«Wakolda» un libro de Lucia Puenzo.

«Parte uno Herlitzka

Ese era el día en el que una mezcla de cloruro de sodio y nitrato magnesiano, inyectado con infinita paciencia en cada globo ocular, cambiaria para siempre el curso de la ciencia. Las esterilizaciones masivas, las vivisecciones, los intentos frustrados por alterar el color de la piel con inyecciones subcutáneas y hasta la noche en que creyó haber enlazado por fin las venas de unos hermanos gemelos para crear siameses, horas antes de encontrarlos boqueando como pescados… todos sus fracasos serian olvidados si lograba cambiar el color de los ojos de ese chico. Mil veces había imaginado que sostenía al único gemelo rumano al que la tinta le había teñido el iris izquierdo (después de que una dosis excesiva le quemara el derecho), de pie en la tarima de cada congreso medico de Higiene Racial en los que había participado la ultima década, con los nervios ópticos paralizados por el exceso de químicos, en brazos de quien lo había pinchado una y mil veces hasta arrancarlo de la mediocridad. Lo había soñado con la cabeza afeitada para que la pelusa negra de sus orígenes fuera eclipsada por un futuro ario. Pero antes de entender que no era mas que un sueño, las imágenes de esa primera vida en la que todo era posible quedaron ensombrecidas por la certeza de que su victoria era la punta del iceberg de todas las transformaciones que vendrían 8hasta modelar genéticamente a los ciudadanos de una nación entera), aunque hasta ahora no hubiera mas que pieles laceradas, gangrenas y amputaciones. No en vano habían invertido millones en el. Por la pureza de la sangre y de los genes. Porque esa era la verdadera guerra: Pureza o mezcla.

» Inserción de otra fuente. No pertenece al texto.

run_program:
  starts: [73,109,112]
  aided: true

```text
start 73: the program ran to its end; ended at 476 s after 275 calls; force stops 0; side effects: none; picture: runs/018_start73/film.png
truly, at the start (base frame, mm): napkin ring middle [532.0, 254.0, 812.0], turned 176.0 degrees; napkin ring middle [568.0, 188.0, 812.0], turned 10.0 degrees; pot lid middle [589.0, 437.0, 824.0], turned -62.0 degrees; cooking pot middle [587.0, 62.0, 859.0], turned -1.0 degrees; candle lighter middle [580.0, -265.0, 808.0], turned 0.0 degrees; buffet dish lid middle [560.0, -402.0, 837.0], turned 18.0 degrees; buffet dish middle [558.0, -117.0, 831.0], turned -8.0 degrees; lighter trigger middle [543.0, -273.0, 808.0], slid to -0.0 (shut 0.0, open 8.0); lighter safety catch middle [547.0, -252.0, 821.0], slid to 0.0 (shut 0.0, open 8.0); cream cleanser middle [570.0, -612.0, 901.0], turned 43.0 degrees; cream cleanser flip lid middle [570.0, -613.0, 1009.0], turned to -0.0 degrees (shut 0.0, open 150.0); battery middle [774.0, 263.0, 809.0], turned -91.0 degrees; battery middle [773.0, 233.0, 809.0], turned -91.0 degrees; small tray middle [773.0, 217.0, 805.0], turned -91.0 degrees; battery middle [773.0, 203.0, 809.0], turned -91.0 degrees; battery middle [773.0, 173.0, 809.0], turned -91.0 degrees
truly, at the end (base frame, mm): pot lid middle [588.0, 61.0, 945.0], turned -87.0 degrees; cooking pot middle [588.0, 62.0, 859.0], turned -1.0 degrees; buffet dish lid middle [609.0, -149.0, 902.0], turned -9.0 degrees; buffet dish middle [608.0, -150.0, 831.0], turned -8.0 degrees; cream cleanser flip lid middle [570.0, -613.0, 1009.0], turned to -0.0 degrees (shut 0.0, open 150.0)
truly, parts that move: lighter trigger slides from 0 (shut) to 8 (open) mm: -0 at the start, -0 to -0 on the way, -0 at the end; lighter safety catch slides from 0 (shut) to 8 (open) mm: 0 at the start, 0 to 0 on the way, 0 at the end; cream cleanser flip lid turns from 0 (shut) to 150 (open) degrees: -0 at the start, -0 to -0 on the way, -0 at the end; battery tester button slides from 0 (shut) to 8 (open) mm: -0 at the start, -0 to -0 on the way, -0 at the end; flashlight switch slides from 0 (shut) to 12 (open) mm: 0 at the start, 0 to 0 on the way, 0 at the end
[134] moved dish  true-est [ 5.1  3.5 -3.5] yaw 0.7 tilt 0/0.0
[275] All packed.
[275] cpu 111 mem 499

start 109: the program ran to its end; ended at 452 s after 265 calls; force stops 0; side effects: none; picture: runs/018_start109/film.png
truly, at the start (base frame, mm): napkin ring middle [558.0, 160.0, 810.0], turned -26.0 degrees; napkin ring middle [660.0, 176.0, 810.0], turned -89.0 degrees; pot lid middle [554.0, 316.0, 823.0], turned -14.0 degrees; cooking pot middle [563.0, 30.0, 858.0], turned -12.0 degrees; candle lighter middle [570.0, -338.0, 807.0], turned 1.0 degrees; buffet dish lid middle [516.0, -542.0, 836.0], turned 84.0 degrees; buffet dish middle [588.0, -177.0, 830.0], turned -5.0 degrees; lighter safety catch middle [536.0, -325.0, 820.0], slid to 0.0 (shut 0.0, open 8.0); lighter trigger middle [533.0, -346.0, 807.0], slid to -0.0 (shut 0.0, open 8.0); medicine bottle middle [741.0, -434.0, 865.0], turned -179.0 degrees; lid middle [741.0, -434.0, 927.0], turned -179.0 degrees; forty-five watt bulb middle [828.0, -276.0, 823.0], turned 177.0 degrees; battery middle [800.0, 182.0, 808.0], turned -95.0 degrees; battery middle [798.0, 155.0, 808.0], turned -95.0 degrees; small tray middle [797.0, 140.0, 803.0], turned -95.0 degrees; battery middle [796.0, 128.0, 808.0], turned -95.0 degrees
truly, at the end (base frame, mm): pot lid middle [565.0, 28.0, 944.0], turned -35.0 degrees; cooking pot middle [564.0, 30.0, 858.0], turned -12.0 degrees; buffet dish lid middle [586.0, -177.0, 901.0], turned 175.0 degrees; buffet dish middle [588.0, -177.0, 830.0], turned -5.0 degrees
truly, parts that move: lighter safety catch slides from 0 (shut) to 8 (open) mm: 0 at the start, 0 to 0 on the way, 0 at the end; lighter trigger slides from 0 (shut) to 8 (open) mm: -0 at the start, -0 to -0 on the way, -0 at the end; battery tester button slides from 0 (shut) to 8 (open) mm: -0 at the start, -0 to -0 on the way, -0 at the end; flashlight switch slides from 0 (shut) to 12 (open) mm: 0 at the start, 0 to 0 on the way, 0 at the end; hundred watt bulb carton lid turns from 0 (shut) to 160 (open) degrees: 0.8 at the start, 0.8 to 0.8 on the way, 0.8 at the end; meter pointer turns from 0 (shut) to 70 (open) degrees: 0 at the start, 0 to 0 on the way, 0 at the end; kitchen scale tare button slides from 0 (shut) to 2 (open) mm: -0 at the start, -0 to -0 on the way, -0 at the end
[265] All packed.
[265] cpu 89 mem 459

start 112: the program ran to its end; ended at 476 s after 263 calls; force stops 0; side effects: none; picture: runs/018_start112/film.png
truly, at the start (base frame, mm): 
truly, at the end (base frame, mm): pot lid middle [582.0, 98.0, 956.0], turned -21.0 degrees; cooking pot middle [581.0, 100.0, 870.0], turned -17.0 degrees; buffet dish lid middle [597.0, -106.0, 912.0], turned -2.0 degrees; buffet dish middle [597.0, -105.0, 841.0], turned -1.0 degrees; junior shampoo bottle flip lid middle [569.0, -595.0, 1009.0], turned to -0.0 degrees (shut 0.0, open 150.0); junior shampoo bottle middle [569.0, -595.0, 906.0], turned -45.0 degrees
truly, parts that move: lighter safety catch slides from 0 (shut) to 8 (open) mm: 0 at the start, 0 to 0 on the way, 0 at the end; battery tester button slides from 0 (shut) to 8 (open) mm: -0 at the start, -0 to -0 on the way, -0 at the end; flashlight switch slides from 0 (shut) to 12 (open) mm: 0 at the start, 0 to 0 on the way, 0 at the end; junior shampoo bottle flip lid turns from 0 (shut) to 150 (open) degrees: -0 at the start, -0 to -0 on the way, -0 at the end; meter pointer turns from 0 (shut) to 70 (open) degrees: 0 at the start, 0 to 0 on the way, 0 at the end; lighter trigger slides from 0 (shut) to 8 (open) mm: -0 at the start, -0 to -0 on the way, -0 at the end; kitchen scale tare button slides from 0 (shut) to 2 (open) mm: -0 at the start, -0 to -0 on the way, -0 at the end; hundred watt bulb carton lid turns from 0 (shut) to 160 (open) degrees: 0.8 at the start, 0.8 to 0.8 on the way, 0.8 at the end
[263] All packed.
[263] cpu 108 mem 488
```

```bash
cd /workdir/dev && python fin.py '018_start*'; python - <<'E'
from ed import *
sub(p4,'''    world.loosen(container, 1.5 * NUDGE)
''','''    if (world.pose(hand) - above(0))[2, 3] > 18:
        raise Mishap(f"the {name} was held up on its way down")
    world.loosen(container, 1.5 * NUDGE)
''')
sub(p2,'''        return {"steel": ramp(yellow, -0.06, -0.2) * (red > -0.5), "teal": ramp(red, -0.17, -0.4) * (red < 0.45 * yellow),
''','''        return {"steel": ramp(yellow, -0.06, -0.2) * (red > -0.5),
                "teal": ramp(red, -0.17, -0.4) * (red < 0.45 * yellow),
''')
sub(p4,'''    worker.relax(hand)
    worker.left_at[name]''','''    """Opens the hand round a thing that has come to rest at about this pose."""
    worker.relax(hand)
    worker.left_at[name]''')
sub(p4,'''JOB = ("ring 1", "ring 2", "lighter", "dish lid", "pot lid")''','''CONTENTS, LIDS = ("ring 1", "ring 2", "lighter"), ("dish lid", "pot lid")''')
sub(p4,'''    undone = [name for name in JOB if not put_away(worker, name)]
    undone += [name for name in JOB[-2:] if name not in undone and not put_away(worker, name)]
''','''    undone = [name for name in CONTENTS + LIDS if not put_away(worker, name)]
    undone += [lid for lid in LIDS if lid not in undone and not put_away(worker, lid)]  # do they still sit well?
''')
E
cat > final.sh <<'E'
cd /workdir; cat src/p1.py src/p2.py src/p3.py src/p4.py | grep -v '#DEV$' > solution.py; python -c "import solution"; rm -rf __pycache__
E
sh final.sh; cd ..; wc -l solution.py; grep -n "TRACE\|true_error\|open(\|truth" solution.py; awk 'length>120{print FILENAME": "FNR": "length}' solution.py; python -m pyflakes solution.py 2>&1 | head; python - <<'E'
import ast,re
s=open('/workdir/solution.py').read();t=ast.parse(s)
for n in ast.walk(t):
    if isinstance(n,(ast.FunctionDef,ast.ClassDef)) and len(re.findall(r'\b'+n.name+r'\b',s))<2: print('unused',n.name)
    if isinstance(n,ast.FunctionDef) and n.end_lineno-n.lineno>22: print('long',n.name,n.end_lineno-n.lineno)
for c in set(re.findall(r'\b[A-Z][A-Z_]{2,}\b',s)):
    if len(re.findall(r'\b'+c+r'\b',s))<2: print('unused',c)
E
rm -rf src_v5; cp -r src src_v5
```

Se sentó en la cama con la excitación de un niño que se prepara para otro día en el parque de diversiones. Recién ahí el contorno de los pocos adornos de la habitación lo devolvieron a su raquítico presente. Su piel cada vez mas flácida y el derrumbe de la tonicidad de sus músculos eran los de un hombre viejo. Su existencia entera se había teñido de gris, días y noches de una rutina idéntica que repetía hasta la nausea, con la secreta esperanza de que algo pasara. Alguien iba a comunicarle que por fin habían desistido de encontrarlo. Le había dedicado la vida a liberar al mundo de las ratas y ahora-huidizo y cobarde, desterrado a los márgenes-empezaba a transformarse en una.

La vida no puede reducirse a esto, pensó.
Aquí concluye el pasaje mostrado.